Since blockchain cannot access data outside of its network, oracles are the only way that smart contracts 'interact' with data outside of the blockchain environment. In other words, smart contracts generally work in collaboration with other technologies, in particular the internet of things: sensor networks and smart devices that are connected to the internet and that can send and receive data to activate behaviours.
In this way and as the World Trade Organization points out, ’the automatic nature of smart contracts makes them a particularly interesting tool to use in international trade to automate transactions’, at the same time, the blockchain characteristics that favour transparency allow us to move towards collaborative logistics.


There are many initiatives that have been taking place for some time to take advantage of the “digital internet revolution” (Preukschat dixit) that blockchain represents.
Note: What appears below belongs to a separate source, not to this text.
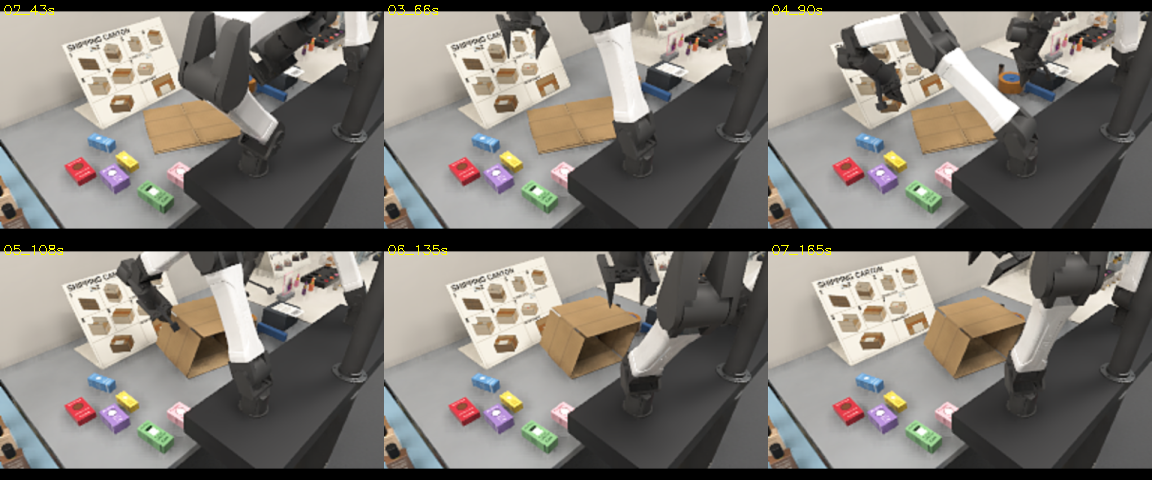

As an example, the Archangel project, in which the National Archives of the United Kingdom, together with those of Australia, Norway and Estonia, are working to include the use of blockchain to generate trust in public archives. Small-scale archive and document management programs such as Alejandría, which are used by seven Spanish universities, including Jaume I University, function in a similar way.

Mobility, a crucial issue for the cities of the 21st century, is also embarking on projects with blockchain, such as Smart Dubai on a large scale, a strategy which intends to conclude 2020 with Dubai being the first city in the world completely powered by blockchain, with an open platform that is shared with cities around the world.

The present, in technology, is called collaboration with blockchain.